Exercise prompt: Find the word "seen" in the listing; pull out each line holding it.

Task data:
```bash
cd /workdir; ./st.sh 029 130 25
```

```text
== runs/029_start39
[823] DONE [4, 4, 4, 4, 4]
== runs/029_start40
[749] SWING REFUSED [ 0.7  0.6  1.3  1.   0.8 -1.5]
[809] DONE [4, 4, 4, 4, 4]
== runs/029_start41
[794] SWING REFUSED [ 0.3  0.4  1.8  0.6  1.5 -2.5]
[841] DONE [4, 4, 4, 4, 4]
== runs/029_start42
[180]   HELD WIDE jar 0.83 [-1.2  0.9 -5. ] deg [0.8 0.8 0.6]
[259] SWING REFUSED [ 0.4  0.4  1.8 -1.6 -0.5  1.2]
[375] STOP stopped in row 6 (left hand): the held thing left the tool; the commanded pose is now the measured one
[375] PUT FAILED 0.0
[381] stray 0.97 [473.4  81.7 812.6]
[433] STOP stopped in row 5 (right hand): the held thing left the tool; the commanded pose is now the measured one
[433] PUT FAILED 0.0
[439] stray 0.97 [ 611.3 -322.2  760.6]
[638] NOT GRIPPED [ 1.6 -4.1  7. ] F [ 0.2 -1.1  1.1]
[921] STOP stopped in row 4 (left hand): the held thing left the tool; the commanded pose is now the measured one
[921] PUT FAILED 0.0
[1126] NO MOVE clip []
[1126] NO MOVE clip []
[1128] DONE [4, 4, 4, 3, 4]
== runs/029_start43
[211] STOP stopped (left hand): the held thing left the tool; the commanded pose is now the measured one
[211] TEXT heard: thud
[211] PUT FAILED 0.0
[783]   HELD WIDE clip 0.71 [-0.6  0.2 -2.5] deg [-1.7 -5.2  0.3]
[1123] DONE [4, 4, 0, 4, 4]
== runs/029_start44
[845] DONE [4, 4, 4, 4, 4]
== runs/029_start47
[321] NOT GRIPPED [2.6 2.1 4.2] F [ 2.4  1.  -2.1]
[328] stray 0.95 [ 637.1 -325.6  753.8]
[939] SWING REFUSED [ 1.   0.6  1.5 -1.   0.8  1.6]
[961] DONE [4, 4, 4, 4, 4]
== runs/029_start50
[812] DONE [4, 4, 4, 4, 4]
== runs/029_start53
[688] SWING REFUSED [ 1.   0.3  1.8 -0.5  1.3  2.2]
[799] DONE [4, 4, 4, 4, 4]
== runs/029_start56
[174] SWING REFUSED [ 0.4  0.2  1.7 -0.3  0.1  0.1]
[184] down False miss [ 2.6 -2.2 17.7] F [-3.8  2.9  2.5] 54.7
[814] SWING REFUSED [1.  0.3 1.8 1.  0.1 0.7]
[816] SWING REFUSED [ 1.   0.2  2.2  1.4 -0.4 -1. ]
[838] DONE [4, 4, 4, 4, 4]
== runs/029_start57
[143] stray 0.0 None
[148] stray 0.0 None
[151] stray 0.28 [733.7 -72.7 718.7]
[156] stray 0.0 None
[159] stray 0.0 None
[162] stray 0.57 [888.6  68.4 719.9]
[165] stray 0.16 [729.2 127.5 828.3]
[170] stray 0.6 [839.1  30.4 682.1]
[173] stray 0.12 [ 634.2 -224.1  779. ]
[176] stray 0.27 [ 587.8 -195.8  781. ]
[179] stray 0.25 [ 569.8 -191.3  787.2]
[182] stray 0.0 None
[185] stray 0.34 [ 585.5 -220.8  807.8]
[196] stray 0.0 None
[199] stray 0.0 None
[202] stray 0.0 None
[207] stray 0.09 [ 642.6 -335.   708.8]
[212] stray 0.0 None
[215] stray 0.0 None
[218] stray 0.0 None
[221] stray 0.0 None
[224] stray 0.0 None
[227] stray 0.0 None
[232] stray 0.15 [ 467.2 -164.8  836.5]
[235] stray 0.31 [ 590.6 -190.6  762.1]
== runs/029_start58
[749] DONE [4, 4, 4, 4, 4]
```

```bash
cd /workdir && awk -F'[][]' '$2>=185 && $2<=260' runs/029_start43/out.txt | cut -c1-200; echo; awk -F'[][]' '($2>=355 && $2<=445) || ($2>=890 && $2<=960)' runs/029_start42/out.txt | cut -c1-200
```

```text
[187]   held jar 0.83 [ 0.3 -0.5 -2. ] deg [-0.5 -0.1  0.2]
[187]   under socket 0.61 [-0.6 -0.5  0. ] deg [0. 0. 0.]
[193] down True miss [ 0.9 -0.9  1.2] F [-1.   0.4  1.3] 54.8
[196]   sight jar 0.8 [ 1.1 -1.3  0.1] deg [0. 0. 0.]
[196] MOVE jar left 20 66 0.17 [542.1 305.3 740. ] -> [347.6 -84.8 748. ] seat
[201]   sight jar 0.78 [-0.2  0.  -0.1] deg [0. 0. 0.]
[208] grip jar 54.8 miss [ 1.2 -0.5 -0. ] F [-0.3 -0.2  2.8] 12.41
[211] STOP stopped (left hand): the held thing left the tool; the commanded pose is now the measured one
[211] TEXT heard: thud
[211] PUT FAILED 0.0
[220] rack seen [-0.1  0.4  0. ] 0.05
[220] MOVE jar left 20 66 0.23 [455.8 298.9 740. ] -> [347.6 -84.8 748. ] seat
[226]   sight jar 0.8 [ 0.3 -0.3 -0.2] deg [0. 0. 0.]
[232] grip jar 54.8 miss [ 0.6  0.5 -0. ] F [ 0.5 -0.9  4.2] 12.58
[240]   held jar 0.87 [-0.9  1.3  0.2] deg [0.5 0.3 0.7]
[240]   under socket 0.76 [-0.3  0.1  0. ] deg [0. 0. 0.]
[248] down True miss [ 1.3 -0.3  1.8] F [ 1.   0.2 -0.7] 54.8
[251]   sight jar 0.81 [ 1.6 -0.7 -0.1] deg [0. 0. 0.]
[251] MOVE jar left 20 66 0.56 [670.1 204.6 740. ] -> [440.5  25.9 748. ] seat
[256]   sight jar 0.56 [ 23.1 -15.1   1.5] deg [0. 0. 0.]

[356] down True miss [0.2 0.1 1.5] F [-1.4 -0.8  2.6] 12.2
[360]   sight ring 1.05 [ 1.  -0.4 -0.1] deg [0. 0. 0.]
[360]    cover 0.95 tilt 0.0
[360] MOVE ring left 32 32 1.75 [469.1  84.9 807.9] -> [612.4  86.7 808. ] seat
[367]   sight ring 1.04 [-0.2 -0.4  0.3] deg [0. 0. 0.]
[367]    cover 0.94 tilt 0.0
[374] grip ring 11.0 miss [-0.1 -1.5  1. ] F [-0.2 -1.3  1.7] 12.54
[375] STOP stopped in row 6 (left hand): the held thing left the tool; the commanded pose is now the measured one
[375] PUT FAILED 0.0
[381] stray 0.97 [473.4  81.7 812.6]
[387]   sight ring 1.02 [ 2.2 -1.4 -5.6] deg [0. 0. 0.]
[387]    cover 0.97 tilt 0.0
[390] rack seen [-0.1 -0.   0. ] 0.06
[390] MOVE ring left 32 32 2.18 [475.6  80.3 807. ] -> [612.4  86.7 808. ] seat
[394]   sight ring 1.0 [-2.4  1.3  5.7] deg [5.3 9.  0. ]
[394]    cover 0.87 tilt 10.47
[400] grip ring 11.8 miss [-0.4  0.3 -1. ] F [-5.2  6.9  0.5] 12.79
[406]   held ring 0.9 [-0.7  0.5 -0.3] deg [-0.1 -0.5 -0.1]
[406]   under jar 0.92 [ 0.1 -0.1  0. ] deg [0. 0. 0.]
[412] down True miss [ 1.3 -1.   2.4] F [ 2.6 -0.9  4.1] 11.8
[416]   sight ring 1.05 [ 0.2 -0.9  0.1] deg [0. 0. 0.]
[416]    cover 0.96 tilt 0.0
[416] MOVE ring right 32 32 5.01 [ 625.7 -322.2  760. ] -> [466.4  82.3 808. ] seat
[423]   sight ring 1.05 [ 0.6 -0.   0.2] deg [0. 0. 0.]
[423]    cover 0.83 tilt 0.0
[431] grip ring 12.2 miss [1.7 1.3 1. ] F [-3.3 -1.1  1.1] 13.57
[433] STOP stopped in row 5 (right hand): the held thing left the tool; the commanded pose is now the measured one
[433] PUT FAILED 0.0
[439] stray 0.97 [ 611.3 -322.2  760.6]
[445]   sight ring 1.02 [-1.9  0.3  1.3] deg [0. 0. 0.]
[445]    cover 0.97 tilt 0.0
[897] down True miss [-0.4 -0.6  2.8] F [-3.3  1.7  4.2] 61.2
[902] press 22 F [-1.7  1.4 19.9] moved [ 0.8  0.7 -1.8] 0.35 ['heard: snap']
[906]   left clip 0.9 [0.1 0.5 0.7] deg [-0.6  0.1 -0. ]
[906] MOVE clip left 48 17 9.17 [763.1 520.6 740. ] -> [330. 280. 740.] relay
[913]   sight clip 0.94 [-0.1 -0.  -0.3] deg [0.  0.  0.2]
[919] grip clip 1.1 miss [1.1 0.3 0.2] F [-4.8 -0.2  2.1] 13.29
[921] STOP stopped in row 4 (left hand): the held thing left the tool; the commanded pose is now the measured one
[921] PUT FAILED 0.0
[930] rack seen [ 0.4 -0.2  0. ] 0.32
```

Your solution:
[220] rack seen [-0.1  0.4  0. ] 0.05
[390] rack seen [-0.1 -0.   0. ] 0.06
[930] rack seen [ 0.4 -0.2  0. ] 0.32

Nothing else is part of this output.